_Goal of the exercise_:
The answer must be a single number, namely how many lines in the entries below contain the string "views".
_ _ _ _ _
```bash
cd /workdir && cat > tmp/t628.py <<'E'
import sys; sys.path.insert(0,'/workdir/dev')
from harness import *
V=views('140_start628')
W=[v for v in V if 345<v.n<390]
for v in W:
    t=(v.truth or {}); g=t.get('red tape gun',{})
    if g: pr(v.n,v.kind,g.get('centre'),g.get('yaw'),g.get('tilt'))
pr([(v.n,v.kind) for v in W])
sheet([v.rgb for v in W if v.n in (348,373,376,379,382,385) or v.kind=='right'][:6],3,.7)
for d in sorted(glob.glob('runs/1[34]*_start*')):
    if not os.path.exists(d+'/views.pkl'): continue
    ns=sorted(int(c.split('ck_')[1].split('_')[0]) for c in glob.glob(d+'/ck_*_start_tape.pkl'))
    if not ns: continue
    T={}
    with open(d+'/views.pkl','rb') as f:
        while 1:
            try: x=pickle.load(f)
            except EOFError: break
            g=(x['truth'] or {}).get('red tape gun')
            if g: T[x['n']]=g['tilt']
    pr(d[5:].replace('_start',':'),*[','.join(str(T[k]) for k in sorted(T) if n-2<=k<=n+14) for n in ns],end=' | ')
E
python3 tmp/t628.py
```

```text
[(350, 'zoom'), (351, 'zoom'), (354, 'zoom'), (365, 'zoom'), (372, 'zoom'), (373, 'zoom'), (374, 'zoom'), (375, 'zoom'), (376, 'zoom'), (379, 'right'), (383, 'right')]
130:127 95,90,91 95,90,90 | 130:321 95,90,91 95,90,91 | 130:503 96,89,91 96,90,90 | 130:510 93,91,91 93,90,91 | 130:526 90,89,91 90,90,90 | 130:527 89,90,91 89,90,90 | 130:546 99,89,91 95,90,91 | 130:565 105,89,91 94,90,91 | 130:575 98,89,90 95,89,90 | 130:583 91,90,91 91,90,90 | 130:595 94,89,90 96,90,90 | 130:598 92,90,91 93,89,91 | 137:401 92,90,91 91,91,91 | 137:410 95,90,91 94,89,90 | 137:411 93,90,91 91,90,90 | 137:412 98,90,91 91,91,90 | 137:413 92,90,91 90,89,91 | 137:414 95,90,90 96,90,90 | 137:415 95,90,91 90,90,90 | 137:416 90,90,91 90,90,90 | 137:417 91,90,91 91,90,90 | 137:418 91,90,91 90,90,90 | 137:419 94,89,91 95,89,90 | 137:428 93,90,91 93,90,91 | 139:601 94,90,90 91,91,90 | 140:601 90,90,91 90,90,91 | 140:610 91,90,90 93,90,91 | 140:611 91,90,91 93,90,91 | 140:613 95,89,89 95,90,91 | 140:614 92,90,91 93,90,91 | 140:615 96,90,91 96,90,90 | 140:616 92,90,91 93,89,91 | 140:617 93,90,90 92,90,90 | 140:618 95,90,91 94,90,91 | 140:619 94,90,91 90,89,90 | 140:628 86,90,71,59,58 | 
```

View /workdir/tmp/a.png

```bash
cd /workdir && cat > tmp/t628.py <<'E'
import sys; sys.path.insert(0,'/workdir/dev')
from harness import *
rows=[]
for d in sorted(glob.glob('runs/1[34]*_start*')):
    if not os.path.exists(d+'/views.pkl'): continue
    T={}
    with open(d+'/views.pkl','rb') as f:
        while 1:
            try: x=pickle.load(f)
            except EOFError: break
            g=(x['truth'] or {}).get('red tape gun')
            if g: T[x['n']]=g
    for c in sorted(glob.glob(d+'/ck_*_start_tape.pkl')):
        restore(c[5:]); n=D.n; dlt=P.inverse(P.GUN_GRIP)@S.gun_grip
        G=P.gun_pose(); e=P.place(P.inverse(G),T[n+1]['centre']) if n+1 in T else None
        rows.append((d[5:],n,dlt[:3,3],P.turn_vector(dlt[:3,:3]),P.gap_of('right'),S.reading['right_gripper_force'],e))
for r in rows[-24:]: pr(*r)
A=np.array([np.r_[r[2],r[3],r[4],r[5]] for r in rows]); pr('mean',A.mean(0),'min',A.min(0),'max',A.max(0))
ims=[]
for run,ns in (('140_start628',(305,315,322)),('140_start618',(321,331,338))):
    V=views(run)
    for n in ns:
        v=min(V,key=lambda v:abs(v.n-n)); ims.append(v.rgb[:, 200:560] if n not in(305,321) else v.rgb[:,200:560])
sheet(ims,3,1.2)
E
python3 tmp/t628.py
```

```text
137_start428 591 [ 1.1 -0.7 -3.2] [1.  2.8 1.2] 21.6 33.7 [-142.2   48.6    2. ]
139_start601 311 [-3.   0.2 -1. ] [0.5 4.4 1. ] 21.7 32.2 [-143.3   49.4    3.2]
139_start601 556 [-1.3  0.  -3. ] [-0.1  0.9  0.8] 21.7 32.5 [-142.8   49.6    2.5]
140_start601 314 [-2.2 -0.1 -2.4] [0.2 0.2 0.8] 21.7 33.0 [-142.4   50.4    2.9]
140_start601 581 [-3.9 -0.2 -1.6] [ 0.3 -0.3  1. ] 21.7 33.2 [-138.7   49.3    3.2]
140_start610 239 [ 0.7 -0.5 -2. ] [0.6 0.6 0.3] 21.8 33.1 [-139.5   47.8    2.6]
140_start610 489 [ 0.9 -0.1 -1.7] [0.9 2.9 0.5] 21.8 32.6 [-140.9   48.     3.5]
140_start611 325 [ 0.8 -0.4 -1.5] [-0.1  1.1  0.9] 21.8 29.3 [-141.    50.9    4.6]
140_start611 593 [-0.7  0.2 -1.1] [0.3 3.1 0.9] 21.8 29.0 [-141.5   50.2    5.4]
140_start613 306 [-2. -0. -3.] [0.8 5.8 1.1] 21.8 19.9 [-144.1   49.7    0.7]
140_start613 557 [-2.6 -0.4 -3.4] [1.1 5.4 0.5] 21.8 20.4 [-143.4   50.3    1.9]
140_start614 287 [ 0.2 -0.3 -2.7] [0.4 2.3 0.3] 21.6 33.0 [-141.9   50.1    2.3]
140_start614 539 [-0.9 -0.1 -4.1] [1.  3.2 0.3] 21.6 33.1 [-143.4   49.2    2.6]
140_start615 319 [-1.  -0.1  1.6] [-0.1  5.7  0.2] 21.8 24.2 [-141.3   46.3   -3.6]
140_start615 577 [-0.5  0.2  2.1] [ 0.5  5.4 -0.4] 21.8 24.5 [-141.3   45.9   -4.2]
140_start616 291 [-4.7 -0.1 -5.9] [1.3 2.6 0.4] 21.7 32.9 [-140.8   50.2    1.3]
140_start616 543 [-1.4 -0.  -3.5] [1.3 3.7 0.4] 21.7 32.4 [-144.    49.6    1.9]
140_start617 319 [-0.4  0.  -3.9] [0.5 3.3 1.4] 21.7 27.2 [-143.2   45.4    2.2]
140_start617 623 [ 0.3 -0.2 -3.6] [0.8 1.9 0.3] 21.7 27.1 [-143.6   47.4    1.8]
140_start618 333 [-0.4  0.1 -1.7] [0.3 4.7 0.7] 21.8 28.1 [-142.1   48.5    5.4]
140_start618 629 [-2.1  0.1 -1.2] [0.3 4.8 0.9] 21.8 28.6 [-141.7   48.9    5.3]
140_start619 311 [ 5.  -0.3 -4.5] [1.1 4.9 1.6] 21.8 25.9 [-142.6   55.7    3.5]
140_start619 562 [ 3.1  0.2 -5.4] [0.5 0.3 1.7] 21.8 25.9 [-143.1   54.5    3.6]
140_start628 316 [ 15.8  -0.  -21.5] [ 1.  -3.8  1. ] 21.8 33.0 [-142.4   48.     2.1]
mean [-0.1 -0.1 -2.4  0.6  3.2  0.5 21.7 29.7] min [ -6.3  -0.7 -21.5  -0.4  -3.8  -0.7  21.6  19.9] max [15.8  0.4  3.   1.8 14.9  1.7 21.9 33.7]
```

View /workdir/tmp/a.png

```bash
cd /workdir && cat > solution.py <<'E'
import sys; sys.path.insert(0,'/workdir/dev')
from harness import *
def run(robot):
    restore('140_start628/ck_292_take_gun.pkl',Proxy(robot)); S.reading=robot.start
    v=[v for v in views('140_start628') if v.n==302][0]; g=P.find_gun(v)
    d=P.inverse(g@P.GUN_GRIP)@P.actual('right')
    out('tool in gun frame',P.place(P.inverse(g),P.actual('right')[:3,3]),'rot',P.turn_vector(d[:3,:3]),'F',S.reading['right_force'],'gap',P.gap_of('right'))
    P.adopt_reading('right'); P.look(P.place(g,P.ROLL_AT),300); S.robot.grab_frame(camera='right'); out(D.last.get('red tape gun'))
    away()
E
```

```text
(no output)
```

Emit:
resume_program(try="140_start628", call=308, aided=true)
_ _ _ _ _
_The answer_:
7